A presidente da Assembleia Municipal de Lisboa, Helena Roseta, afirma que o vereador Manuel Salgado “tem perfeita consciência” de que a isenção ao Sport Lisboa e Benfica rondará os 4,6 milhões de euros e não os 1,9 milhões que até agora tinham sido discutidos. Isto porque, na proposta levada a reunião de câmara, está expresso que o Benfica requereu a isenção de duas taxas, o que perfaz o valor referido por Roseta, que no entanto recusa fazer mais leituras sobre a situação.

Num relatório elaborado por Helena Roseta e enviado aos grupos parlamentares lisboetas na quarta-feira à noite, a presidente da assembleia municipal refere que a proposta que a câmara remeteu àquele órgão deliberativo prevê “a isenção do pagamento da Taxa TRIU [taxa pela realização, manutenção e reforço de infraestruturas urbanísticas] e da compensação urbanística” por intervenções a realizar junto ao Estádio da Luz. A primeira, lê-se no relatório, tem um valor de 2,7 milhões de euros. A segunda perfaz os 1,9 milhões, que era o que até agora se julgava ser o total da isenção prevista.

Por este motivo, Roseta esclareceu esta quinta aos jornalistas que “a câmara estava consciente” de que os 4,6 milhões eram o valor correto. “A proposta fala expressamente nas duas”, a TRIU e a compensação urbanística, pelo que, acredita Roseta, o que esteve na base de se achar que a isenção era só de 1,9 milhões foi o facto de não se ter feito a soma necessária entre as duas.
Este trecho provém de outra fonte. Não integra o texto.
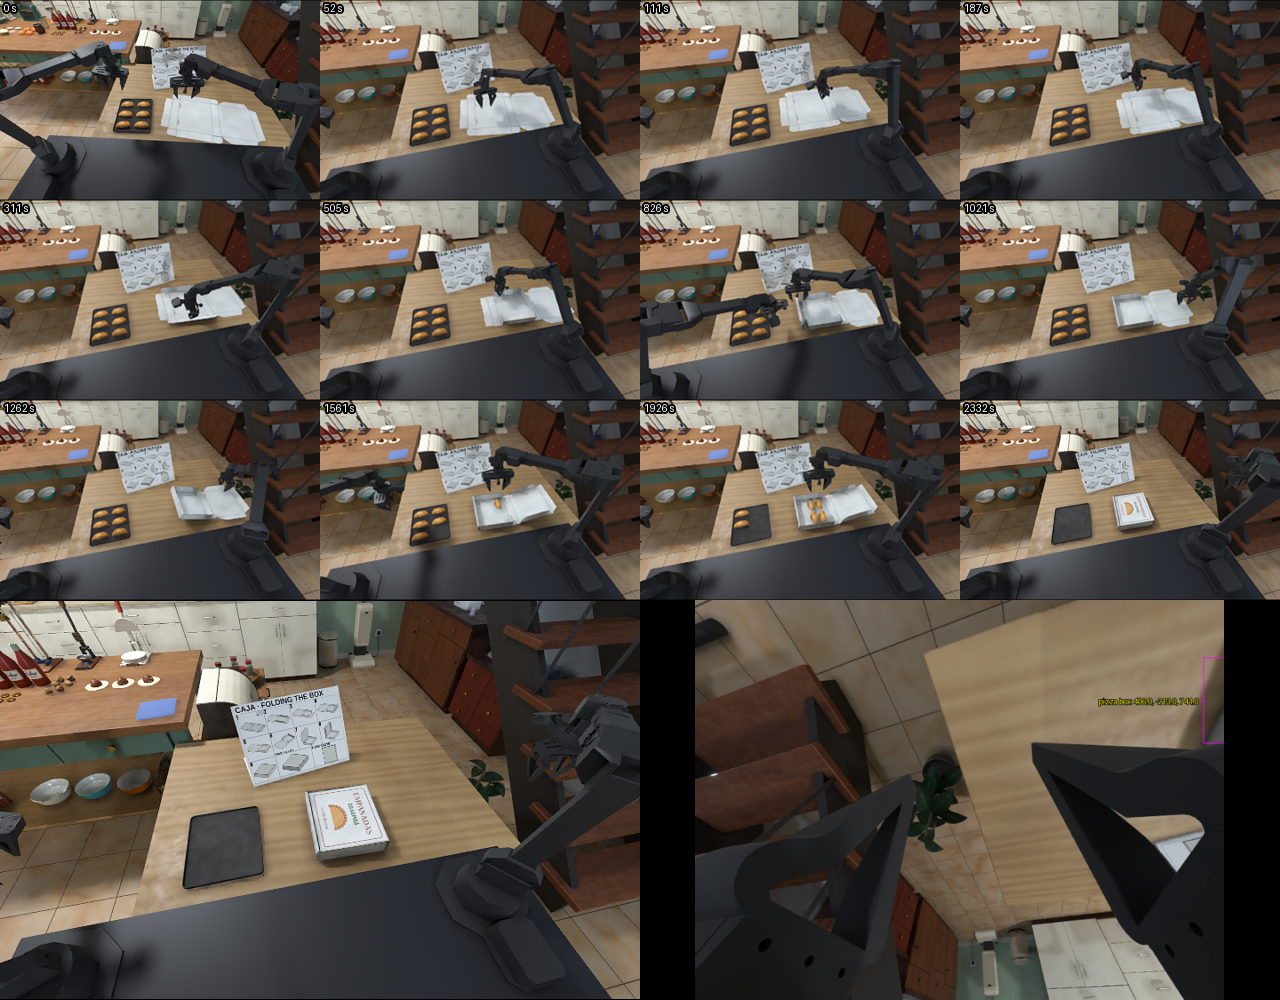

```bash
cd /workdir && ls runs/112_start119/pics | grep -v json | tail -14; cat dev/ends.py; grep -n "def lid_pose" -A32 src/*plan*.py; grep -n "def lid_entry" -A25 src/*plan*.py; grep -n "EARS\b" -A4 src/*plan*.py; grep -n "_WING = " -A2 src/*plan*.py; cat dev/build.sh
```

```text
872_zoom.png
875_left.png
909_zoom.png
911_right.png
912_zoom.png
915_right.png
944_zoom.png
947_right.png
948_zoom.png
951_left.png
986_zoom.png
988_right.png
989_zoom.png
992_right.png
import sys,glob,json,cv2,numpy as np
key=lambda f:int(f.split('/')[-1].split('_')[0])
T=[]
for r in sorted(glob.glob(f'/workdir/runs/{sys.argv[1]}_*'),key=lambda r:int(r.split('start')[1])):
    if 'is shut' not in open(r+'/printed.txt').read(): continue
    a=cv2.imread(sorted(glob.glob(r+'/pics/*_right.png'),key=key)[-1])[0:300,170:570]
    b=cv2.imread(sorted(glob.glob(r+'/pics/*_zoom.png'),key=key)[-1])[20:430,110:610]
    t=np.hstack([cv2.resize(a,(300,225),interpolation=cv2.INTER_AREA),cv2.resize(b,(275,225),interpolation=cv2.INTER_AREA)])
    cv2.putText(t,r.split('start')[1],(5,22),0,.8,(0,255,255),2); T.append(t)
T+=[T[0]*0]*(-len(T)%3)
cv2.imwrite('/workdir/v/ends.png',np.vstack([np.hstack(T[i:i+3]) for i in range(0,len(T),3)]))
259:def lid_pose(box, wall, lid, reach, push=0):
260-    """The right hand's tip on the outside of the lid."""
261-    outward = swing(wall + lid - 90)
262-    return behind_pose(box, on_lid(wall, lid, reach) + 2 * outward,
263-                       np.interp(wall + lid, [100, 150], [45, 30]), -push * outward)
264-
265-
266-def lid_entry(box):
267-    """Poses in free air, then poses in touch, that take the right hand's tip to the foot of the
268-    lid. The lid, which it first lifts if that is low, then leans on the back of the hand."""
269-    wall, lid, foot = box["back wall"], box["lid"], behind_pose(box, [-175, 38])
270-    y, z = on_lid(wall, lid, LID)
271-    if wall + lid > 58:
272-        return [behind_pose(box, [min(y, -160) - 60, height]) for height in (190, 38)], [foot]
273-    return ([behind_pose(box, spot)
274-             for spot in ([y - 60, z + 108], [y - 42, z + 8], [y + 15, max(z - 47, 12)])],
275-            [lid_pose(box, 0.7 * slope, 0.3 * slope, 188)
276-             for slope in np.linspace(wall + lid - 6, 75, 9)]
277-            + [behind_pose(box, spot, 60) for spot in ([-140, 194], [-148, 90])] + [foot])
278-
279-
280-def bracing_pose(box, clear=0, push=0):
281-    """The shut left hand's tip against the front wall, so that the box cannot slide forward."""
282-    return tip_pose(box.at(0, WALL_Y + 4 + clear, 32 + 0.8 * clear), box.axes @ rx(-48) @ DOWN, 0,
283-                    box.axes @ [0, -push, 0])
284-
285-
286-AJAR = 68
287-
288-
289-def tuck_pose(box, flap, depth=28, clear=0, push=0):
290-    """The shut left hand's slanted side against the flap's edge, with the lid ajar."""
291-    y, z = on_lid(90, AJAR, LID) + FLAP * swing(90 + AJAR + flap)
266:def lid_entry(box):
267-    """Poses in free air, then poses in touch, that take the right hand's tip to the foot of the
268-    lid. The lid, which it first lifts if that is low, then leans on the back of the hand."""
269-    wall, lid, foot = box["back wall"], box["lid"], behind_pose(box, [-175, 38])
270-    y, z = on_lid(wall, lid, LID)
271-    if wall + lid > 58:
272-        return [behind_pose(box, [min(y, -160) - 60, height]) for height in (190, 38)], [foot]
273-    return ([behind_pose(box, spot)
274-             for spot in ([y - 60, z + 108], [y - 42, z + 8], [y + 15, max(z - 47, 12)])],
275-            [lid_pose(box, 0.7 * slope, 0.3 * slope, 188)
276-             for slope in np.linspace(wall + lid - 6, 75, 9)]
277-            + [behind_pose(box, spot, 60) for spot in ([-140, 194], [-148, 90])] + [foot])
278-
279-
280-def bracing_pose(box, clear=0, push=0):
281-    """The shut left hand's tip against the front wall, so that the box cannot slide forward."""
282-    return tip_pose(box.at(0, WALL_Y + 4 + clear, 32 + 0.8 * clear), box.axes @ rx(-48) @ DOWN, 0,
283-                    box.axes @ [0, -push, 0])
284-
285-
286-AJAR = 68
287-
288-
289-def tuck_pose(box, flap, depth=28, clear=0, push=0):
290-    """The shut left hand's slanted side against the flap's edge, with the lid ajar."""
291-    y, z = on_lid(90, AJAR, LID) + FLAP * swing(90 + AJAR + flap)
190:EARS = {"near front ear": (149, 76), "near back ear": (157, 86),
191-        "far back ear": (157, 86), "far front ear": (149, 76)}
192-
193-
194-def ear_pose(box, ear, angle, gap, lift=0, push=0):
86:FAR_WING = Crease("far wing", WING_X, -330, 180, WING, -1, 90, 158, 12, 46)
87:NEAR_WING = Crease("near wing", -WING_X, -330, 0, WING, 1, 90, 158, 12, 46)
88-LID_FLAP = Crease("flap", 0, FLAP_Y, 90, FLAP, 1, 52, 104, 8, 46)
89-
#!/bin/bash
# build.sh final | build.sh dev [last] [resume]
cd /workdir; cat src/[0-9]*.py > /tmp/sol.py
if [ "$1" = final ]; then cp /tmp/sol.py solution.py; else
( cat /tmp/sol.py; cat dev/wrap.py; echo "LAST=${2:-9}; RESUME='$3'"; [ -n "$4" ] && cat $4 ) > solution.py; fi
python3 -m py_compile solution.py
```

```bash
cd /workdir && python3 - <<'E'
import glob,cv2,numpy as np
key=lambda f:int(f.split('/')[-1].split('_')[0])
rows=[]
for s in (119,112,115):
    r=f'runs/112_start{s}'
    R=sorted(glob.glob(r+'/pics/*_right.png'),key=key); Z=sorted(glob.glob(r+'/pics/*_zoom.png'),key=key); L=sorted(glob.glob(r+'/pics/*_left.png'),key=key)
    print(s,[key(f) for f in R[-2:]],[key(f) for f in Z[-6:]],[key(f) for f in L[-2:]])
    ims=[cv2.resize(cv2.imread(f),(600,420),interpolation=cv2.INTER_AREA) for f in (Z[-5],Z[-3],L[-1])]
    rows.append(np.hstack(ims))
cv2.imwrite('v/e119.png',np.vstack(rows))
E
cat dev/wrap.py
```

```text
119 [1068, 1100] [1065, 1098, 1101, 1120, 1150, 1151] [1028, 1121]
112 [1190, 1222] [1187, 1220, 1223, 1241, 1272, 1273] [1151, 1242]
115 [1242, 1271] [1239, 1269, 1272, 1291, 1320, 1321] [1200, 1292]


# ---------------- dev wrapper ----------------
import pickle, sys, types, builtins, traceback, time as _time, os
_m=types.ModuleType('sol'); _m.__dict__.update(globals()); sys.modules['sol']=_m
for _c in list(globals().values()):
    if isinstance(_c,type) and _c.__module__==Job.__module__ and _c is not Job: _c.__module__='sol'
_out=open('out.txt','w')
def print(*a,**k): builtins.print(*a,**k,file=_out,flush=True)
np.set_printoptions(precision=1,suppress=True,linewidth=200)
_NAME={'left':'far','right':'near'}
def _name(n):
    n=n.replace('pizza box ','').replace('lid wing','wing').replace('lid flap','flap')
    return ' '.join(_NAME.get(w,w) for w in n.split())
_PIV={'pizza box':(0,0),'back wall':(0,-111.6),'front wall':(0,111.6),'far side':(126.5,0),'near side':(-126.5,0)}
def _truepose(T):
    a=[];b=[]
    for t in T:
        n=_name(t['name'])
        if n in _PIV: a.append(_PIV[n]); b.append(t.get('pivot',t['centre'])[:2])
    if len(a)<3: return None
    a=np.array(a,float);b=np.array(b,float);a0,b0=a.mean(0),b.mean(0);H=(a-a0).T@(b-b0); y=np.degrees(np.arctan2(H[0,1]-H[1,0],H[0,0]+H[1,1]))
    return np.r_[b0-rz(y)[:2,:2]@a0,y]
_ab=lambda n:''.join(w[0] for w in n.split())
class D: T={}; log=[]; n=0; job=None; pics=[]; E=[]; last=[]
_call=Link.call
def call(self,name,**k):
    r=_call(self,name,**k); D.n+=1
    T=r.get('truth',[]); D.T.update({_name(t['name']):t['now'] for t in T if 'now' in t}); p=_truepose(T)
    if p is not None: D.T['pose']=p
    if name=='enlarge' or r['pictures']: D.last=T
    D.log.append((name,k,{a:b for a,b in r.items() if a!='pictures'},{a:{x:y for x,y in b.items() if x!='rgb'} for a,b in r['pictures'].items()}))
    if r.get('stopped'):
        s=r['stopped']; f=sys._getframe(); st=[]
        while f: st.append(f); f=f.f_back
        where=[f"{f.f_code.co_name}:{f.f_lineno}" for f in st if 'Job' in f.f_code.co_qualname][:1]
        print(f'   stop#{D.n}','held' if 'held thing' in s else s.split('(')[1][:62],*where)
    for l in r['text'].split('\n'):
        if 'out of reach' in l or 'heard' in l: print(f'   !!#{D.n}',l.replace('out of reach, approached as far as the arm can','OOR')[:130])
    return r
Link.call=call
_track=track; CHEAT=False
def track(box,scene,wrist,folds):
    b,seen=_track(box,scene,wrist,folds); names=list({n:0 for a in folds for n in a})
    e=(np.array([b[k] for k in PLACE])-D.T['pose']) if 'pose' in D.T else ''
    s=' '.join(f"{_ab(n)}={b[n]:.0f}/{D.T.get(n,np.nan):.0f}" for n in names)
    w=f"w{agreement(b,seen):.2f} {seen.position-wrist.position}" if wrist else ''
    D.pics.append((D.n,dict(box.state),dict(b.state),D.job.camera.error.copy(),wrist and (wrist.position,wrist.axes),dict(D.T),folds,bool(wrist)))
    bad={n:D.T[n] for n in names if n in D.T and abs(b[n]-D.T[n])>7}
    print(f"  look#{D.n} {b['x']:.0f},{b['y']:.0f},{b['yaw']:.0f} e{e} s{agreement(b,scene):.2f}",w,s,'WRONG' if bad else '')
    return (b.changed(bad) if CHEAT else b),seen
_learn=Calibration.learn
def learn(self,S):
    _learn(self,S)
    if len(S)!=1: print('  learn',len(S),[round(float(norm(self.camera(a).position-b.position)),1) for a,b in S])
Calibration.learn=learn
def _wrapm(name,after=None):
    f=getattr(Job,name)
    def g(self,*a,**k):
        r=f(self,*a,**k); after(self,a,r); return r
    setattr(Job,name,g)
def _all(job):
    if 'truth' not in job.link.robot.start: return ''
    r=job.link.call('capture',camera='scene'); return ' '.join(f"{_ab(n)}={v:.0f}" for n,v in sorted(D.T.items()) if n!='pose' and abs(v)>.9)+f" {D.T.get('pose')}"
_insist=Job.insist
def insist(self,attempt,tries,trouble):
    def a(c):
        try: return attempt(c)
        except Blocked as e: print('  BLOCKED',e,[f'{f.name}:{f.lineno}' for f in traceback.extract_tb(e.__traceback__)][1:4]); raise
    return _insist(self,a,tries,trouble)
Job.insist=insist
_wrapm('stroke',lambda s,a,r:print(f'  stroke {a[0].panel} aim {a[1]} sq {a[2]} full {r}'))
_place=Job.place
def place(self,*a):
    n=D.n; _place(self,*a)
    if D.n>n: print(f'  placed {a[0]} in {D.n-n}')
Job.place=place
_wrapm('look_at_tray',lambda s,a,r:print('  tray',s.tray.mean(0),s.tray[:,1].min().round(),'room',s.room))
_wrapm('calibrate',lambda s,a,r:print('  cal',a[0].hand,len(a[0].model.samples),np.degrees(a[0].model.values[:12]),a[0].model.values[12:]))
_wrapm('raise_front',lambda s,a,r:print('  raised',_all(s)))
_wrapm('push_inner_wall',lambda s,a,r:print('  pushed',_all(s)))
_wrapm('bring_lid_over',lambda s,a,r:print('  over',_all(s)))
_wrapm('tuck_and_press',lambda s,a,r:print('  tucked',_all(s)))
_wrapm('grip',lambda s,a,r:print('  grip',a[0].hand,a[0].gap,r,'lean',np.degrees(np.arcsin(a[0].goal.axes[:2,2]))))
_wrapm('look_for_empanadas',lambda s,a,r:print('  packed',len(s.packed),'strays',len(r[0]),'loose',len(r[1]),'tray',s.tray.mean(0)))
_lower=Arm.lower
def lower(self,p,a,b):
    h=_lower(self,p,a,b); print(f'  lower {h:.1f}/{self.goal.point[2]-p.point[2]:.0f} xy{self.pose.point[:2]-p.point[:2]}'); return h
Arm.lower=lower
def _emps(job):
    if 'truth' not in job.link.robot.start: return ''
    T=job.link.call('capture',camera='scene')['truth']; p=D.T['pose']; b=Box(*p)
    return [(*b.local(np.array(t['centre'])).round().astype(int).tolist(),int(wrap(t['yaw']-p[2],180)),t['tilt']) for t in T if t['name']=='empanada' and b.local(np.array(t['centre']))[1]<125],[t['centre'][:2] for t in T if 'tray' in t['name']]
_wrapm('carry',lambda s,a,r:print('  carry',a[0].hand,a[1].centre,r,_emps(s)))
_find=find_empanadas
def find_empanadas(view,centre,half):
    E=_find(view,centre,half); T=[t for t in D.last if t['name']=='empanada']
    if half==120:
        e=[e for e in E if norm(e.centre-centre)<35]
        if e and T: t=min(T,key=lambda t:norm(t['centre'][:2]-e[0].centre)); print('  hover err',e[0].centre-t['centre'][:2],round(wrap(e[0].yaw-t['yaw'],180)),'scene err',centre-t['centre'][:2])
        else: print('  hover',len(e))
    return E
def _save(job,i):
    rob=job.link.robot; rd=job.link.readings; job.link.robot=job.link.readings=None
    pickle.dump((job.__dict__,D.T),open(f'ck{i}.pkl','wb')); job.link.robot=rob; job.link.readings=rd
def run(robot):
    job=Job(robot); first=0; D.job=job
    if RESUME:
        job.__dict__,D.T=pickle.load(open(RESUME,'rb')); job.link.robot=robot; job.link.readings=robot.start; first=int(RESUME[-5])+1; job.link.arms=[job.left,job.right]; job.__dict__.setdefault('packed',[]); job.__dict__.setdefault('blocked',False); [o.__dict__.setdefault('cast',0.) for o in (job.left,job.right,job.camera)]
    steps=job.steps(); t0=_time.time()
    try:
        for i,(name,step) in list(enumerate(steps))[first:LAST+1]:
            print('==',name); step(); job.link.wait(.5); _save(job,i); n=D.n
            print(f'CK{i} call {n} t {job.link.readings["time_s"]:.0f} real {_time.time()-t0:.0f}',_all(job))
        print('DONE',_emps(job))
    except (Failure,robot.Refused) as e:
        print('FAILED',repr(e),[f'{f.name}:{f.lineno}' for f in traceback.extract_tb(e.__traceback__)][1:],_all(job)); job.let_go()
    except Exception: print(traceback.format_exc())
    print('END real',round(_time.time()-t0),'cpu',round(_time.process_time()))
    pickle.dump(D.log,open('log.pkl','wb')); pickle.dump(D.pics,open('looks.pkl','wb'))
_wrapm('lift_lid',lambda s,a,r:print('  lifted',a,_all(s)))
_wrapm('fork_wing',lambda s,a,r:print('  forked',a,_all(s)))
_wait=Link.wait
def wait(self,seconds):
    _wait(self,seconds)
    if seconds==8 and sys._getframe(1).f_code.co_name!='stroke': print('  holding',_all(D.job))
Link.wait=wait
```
Na reunião de câmara onde a proposta foi discutida e aprovada, Manuel Salgado apenas referiu os 1,9 milhões como valor em discussão, e disse mesmo que achava “que era importante que as taxas estivessem calculadas para se saber exatamente aquilo que estava neste momento em causa”.

Da parte do vereador Manuel Salgado e da câmara ainda não surgiu qualquer reação face aos números apresentados por Helena Roseta e a contradição que estes representam comparativamente aos de Salgado.

No relatório, Roseta diz que “não deve subsistir qualquer dúvida sobre a não aprovação da isenção ora solicitada à Assembleia Municipal” e alerta todos os deputados “para as responsabilidades que detêm nesta matéria por serem titulares de cargo público”. É que, no entender da presidente da assembleia, uma eventual aprovação da isenção ao Benfica carece de enquadramento legal, o que poderia resultar em penas de prisão efetiva para todos aqueles que ajudassem a aprová-la.

A proposta já chegou à Assembleia Municipal de Lisboa, onde será primeiro discutida em sede de comissões e, depois, será levada a plenário, em meados de março. Pelo que foi possível perceber até ao momento junto das bancadas parlamentares, o assunto não deverá merecer a aprovação dos deputados.